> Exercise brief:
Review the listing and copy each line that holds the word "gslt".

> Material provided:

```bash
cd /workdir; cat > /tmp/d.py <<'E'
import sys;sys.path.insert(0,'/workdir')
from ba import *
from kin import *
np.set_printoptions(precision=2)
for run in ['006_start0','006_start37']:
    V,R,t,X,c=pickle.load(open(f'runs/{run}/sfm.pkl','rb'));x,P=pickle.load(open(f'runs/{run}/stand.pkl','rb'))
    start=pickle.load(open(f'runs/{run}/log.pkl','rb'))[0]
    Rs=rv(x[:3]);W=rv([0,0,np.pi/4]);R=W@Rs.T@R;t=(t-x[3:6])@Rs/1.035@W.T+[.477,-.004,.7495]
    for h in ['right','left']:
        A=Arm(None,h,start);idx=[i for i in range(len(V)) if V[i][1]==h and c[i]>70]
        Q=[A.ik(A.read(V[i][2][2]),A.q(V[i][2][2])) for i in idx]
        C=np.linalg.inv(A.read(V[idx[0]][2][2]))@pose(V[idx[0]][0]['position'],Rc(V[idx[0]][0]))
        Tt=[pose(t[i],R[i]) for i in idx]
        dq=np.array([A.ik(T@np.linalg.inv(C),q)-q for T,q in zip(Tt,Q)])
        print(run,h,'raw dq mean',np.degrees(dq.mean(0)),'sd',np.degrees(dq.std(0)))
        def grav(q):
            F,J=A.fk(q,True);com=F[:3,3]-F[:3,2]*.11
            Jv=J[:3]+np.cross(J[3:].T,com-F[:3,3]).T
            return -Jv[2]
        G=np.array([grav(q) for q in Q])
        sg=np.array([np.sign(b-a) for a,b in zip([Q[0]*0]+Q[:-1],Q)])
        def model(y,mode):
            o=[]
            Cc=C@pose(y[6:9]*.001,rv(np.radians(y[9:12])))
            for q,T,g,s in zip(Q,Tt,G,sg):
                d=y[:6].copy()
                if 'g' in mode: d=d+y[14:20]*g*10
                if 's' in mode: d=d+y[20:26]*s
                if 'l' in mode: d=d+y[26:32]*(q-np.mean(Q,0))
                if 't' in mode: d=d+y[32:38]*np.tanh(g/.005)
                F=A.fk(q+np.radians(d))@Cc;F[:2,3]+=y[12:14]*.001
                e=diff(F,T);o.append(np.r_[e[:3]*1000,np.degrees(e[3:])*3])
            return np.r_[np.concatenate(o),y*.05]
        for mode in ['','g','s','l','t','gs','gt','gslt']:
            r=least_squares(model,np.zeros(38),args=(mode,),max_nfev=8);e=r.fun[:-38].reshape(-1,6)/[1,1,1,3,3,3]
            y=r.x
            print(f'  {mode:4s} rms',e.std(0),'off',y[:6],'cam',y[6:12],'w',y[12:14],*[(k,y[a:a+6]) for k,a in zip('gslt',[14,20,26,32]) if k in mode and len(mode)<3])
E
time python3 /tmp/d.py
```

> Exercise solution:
        for mode in ['','g','s','l','t','gs','gt','gslt']:
            print(f'  {mode:4s} rms',e.std(0),'off',y[:6],'cam',y[6:12],'w',y[12:14],*[(k,y[a:a+6]) for k,a in zip('gslt',[14,20,26,32]) if k in mode and len(mode)<3])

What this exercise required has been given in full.